Now do we need modulus around the $(2x+1)^5$ since it is negative for some $x$ ? As in:

$\log_e(y) = \log_e\left | (2x+1)^5\right |+\log_e\left((x^4-3)^6\right)$

What about when we simplify and get:

$\log_e(y) = \log_e\left((2x+1)^5\right)+6\log_e\left((x^4-3)\right)$

Originally $(x^4-3)^6$ is positive for all $x$ but now once you take out the $6$ , $x^4-3$ is negative for some $x$ , so do we need to do:

$\log_e(y) = \log_e\left((2x+1)^5\right)+6\log_e\left | (x^4-3)\right |$

So yeah just confused when we need to put modulus...

/0 · « **Reply #740 on:** January 14, 2010, 12:12:35 am »

If you take the logs of both sides that's like $f \circ g (x)$ where $f(x) = \log_ex$ , so the domain of $y=(2x+1)^5(x^4-3)^6$ will be restricted to where $y \geq 0$ .
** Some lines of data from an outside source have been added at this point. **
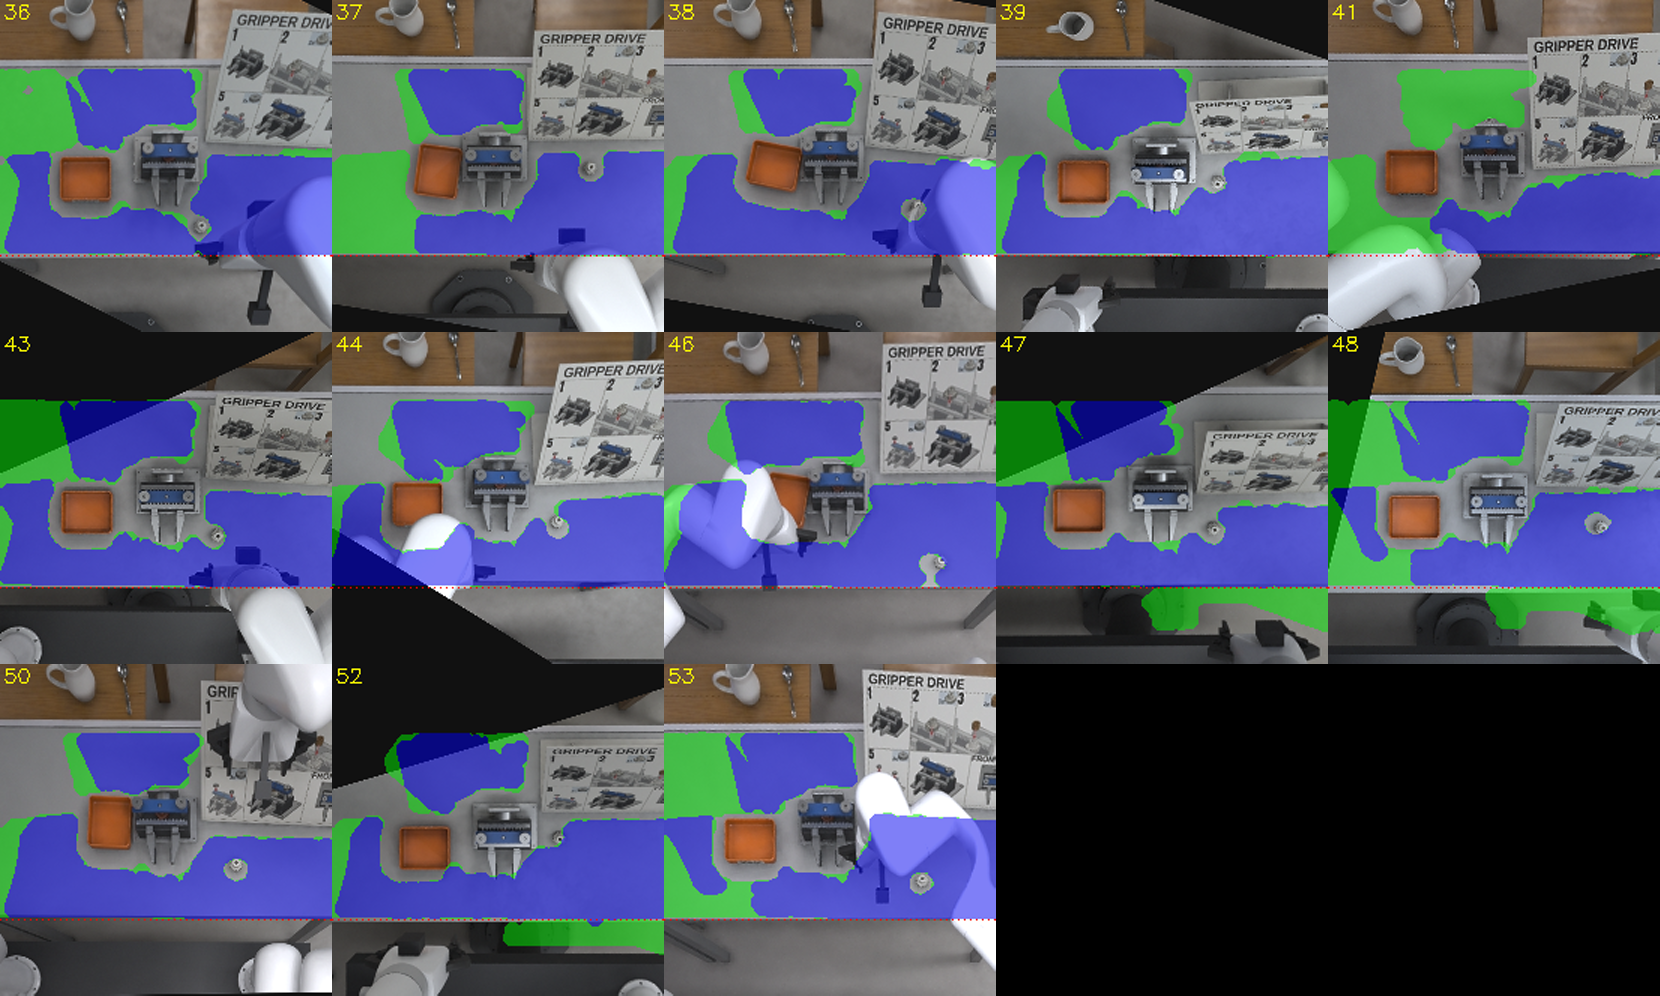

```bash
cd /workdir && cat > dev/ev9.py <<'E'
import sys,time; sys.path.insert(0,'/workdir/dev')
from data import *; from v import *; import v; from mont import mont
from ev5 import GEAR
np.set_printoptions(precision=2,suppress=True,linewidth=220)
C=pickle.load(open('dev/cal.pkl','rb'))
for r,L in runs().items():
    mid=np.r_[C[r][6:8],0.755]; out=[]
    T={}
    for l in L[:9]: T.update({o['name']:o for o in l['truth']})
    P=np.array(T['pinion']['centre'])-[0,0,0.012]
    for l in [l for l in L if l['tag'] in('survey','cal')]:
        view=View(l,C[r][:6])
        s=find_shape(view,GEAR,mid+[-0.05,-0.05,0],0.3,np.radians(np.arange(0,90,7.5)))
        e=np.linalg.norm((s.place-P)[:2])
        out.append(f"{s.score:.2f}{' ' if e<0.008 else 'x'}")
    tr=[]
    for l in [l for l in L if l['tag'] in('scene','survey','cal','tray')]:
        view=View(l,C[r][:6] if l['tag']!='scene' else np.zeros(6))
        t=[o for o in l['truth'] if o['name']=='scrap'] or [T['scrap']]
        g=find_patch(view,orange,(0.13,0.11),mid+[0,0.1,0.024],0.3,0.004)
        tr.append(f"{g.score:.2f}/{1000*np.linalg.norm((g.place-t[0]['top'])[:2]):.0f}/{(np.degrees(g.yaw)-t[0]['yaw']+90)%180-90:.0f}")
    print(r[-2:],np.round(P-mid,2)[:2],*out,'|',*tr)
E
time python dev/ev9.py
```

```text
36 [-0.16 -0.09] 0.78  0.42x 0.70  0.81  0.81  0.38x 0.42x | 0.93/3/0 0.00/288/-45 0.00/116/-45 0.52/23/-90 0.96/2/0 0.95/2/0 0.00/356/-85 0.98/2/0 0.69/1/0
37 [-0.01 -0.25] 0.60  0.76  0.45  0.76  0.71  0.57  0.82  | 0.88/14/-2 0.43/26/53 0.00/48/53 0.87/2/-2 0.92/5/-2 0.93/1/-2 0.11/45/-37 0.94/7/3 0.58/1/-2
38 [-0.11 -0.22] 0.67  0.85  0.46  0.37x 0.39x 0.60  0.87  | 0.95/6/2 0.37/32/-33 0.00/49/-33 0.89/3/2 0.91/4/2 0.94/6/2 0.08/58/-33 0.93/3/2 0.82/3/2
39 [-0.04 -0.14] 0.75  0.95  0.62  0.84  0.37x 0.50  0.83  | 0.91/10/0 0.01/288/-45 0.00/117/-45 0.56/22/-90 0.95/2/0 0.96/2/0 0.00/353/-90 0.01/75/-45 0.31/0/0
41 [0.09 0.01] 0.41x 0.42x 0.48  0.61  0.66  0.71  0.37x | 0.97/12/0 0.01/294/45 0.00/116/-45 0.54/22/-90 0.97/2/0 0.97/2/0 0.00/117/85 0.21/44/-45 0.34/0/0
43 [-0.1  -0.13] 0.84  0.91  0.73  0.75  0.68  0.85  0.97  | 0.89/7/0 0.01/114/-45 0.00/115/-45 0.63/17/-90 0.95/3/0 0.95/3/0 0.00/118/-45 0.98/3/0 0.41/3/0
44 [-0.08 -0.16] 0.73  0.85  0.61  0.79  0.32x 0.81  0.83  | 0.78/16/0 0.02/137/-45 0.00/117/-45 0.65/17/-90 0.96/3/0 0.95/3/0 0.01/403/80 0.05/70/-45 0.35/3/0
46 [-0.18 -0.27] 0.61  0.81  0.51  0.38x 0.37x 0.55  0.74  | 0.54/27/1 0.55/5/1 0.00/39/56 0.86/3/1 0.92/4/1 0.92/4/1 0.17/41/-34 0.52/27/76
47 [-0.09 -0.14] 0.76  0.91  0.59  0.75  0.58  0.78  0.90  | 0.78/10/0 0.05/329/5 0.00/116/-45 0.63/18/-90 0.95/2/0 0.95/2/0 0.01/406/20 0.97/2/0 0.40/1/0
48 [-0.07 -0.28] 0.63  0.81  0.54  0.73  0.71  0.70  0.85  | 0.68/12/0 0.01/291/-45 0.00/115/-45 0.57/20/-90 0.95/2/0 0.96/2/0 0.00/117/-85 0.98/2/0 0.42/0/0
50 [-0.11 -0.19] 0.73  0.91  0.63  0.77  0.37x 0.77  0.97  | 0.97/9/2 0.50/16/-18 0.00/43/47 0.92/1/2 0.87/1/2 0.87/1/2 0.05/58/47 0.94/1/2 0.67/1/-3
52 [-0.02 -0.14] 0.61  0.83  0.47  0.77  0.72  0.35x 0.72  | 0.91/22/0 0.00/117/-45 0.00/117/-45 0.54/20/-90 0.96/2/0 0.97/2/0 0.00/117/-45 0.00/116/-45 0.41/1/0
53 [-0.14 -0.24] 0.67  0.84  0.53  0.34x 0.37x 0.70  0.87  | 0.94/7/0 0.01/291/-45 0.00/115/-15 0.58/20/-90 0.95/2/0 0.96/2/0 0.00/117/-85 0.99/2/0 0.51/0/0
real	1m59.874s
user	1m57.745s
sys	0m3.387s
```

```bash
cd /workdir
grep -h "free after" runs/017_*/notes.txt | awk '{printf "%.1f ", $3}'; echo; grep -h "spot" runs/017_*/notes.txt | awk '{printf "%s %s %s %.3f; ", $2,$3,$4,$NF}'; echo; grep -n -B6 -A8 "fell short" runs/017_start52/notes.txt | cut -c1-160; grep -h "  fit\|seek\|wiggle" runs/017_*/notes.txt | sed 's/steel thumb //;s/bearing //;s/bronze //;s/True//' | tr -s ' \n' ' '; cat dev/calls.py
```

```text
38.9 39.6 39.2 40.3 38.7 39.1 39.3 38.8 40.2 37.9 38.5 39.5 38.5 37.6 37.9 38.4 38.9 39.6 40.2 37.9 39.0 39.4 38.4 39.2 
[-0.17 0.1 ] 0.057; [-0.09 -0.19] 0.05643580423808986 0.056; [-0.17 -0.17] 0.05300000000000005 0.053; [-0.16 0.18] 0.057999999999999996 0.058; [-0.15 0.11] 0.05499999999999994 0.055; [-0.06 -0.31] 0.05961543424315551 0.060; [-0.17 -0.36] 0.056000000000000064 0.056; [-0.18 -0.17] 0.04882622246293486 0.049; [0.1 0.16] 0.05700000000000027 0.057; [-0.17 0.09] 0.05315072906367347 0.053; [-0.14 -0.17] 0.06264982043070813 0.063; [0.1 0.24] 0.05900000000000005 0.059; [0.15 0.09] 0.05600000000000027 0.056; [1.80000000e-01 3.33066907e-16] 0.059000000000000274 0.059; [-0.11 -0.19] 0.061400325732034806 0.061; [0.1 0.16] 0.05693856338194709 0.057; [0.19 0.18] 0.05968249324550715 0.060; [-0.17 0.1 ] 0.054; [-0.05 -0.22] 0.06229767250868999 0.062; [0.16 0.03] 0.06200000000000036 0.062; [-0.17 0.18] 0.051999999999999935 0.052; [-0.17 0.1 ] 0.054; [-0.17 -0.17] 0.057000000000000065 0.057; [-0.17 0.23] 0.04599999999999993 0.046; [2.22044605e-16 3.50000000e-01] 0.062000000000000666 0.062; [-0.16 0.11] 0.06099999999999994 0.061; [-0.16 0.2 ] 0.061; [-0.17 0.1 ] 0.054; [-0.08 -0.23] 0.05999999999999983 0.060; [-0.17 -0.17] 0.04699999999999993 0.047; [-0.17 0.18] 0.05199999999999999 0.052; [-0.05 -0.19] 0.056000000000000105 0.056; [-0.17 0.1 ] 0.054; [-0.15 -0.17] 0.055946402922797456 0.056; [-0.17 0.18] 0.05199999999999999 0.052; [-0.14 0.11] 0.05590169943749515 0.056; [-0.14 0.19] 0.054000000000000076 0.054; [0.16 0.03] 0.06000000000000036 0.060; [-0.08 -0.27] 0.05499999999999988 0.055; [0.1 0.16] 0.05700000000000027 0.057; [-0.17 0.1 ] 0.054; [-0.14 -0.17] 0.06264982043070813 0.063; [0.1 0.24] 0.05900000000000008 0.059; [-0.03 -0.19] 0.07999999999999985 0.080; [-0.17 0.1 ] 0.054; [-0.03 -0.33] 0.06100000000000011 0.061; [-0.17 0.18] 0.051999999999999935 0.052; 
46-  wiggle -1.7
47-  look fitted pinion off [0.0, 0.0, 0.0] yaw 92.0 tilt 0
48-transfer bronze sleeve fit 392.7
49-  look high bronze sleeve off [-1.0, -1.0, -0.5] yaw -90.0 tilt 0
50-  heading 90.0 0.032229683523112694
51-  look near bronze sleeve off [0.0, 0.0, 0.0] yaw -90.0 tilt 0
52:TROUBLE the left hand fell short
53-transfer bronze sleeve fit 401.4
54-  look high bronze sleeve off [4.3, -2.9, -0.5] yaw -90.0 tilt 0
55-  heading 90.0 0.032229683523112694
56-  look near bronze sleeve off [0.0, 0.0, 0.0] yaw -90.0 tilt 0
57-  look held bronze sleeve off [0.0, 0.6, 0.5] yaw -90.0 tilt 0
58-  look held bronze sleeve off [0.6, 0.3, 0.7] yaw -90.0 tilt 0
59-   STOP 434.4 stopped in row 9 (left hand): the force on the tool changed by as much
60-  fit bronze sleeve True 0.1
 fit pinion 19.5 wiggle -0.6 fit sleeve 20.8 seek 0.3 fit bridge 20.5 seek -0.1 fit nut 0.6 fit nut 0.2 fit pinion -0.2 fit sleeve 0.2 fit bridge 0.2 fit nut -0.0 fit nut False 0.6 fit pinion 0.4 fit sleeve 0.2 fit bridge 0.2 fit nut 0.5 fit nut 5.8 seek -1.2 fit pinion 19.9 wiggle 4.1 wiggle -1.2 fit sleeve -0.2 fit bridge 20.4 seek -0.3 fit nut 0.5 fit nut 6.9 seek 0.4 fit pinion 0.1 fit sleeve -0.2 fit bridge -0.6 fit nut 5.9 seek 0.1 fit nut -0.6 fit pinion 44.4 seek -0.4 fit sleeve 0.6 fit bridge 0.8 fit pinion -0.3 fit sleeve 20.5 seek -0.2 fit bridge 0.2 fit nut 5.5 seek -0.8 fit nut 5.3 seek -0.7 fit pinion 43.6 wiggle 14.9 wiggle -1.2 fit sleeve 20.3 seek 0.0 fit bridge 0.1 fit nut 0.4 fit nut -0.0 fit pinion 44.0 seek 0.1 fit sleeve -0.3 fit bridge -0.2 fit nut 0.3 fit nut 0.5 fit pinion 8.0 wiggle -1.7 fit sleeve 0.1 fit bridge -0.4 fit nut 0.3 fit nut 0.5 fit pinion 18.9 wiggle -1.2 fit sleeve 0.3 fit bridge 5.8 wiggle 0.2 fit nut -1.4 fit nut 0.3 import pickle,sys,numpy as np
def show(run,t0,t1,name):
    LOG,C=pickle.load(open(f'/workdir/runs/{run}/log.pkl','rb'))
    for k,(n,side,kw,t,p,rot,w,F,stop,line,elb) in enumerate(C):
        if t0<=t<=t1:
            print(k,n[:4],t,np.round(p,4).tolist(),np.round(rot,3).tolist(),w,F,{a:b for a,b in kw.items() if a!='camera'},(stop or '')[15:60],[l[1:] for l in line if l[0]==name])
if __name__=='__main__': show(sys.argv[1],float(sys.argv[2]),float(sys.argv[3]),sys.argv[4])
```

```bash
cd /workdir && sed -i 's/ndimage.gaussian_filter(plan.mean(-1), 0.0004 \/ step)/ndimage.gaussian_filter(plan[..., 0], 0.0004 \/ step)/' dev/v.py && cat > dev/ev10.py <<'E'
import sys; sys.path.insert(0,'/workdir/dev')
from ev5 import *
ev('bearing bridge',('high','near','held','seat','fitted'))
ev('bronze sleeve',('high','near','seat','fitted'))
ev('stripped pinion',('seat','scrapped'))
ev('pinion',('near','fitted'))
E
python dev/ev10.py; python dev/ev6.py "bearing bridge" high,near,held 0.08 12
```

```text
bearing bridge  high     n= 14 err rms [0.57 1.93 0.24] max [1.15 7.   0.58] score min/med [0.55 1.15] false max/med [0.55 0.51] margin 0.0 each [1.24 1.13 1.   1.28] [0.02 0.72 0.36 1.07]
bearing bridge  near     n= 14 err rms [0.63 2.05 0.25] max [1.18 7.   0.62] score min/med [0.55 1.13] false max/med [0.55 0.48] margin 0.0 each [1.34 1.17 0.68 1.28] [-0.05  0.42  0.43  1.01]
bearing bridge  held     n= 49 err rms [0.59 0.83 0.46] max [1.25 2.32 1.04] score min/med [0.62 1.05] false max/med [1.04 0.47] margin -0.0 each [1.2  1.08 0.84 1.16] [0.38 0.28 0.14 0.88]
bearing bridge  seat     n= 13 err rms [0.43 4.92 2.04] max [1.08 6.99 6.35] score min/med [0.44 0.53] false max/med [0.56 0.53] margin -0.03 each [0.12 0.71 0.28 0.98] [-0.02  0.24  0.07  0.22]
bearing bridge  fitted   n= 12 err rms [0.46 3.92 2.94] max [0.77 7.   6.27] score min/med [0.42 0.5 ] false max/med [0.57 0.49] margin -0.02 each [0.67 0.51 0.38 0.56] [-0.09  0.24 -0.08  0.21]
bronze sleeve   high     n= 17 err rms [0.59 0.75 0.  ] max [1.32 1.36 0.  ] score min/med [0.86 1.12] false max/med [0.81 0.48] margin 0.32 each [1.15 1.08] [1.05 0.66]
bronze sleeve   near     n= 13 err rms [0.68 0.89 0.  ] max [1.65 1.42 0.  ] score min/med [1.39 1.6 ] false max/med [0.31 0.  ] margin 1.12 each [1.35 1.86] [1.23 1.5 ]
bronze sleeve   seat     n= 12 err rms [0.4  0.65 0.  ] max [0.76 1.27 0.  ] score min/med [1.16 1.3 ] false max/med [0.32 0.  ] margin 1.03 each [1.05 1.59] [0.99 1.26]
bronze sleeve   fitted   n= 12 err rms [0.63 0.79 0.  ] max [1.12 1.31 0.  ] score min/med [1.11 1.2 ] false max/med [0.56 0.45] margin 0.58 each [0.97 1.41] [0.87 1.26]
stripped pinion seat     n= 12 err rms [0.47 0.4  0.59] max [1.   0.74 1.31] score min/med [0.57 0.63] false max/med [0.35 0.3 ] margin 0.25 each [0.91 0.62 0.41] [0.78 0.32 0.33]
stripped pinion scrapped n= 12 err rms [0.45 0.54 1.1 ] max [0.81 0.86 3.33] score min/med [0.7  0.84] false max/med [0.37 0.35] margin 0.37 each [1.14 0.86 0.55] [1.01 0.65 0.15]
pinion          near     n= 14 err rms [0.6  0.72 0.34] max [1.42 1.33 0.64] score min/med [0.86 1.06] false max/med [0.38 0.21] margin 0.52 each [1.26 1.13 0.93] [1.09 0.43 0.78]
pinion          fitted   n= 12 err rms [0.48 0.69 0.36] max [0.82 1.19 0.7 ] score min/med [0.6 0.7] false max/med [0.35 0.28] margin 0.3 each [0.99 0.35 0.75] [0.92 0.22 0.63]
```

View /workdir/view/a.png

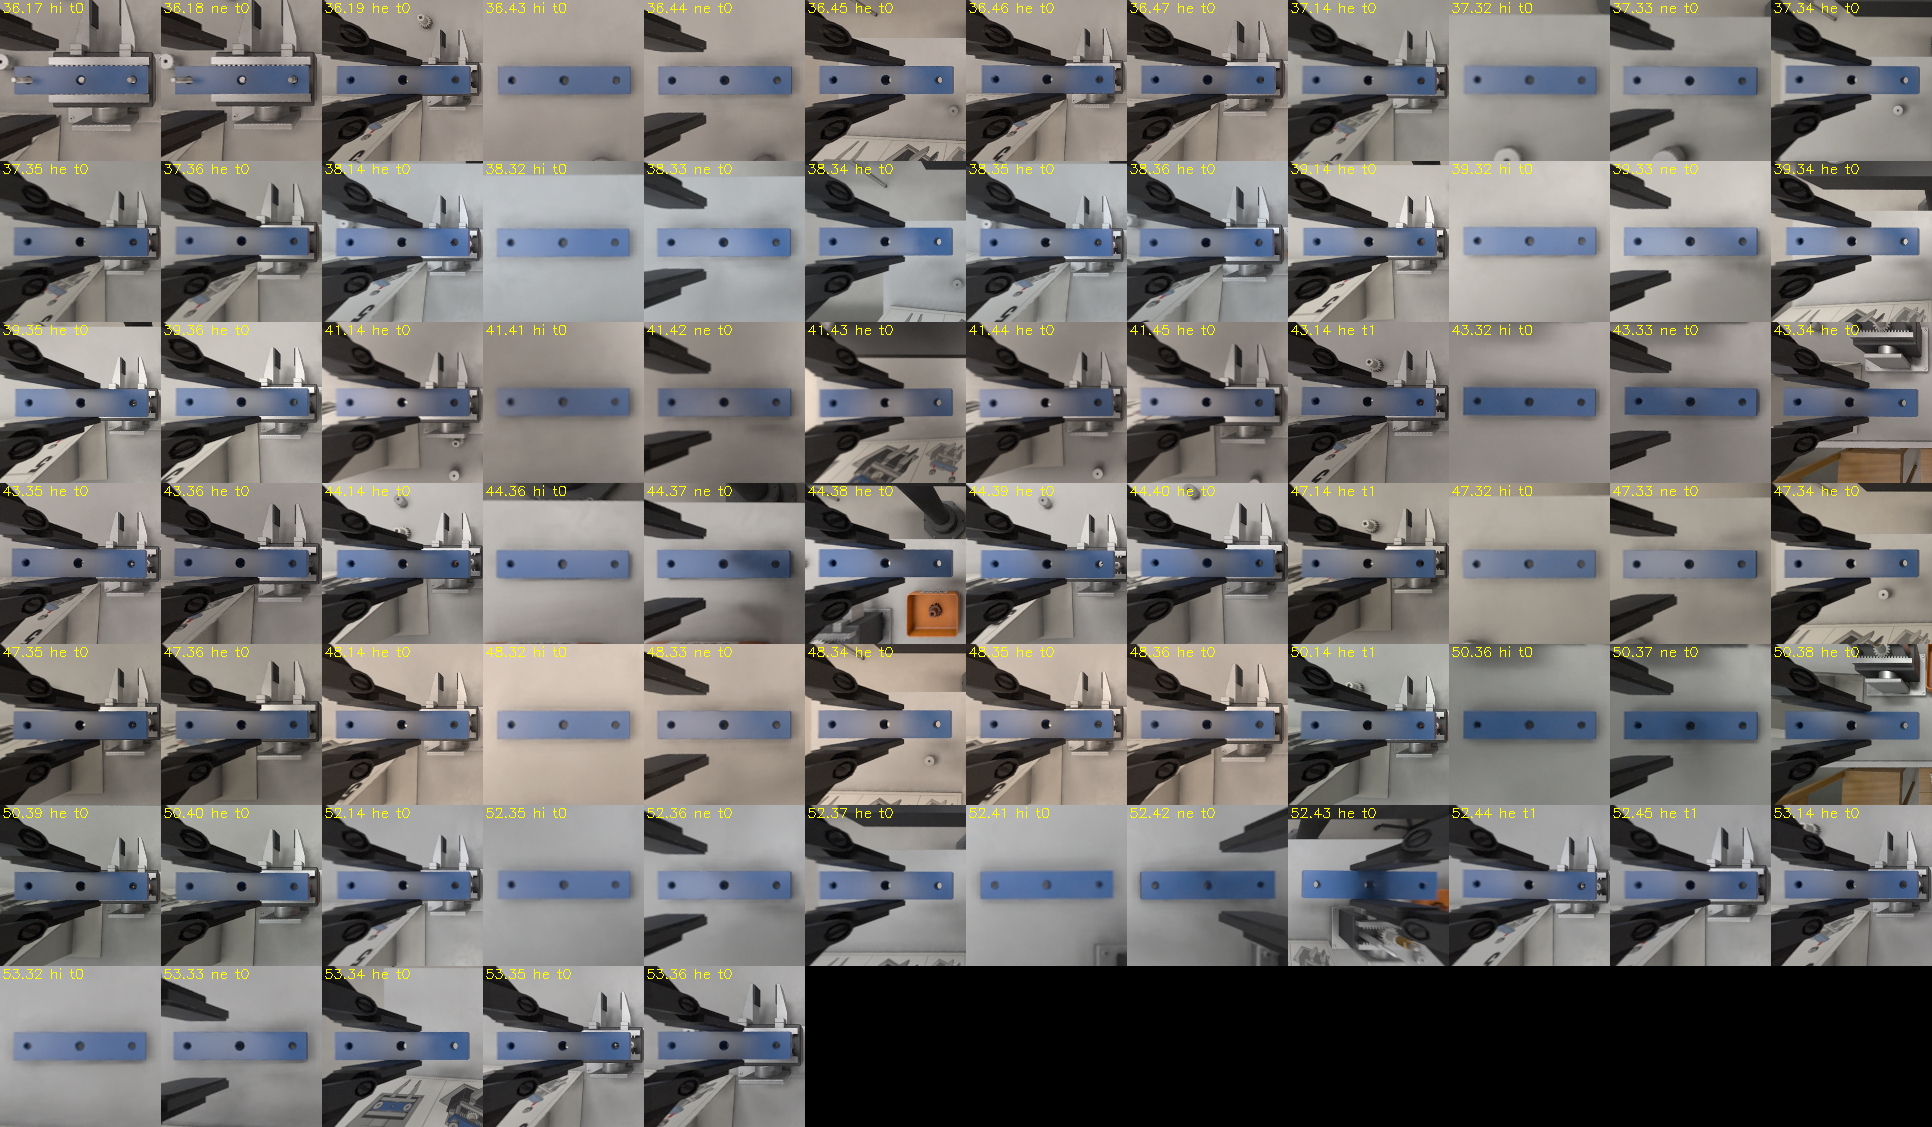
However, you can apply the modulus first:

$|y| = |(2x+1)^5(x^4-3)^6|$

$\log_e|y| = \log_e|(2x+1)^5|+\log_e|(x^4-3)^6|$

The derivative of $\log_e|x|$ is the same as the derivative of $\log_e(x)$ or $\log_e(-x)$

TrueTears · « **Reply #741 on:** January 14, 2010, 12:15:56 am »

Quote from: /0 on January 14, 2010, 12:12:35 am

If you take the logs of both sides that's like $f \circ g (x)$ where $f(x) = \log_ex$ , so the domain of $y=(2x+1)^5(x^4-3)^6$ will be restricted to where $y \geq 0$ .

However, you can apply the modulus first:

$|y| = |(2x+1)^5(x^4-3)^6|$

$\log_e|y| = \log_e|(2x+1)^5|+\log_e|(x^4-3)^6|$

The derivative of $\log_e|x|$ is the same as the derivative of $\log_e(x)$ or $\log_e(-x)$

Thanks for that

y can't equal 0 right?

Since log(0) is undefined?

So shudn't it be y>0?

Also putting in modulus doesnt affect the derivative anyways so we can just omit it most of the time yeah?

/0 · « **Reply #742 on:** January 14, 2010, 12:25:38 am »

TrueTears · « **Reply #743 on:** January 14, 2010, 03:58:59 pm »

Quote from: /0 on January 14, 2010, 12:25:38 am

Yeah

Oh okay, then what the hell is the point of worrying about if f(x)<0 anyway lulz, it's not like it's gonna affect the derivative haha

TrueTears · « **Reply #744 on:** January 14, 2010, 04:44:39 pm »

For the extreme value theorem, what if the function is a horizontal line in the interval $[a,b]$ .

Does it still attain an absolute minimum/maximum value? (Since all the values are equal...)

Damo17 · « **Reply #745 on:** January 14, 2010, 07:08:59 pm »

Quote from: TrueTears on January 14, 2010, 04:44:39 pm

For the extreme value theorem, what if the function is a horizontal line in the interval $[a,b]$ .

Does it still attain an absolute minimum/maximum value? (Since all the values are equal...)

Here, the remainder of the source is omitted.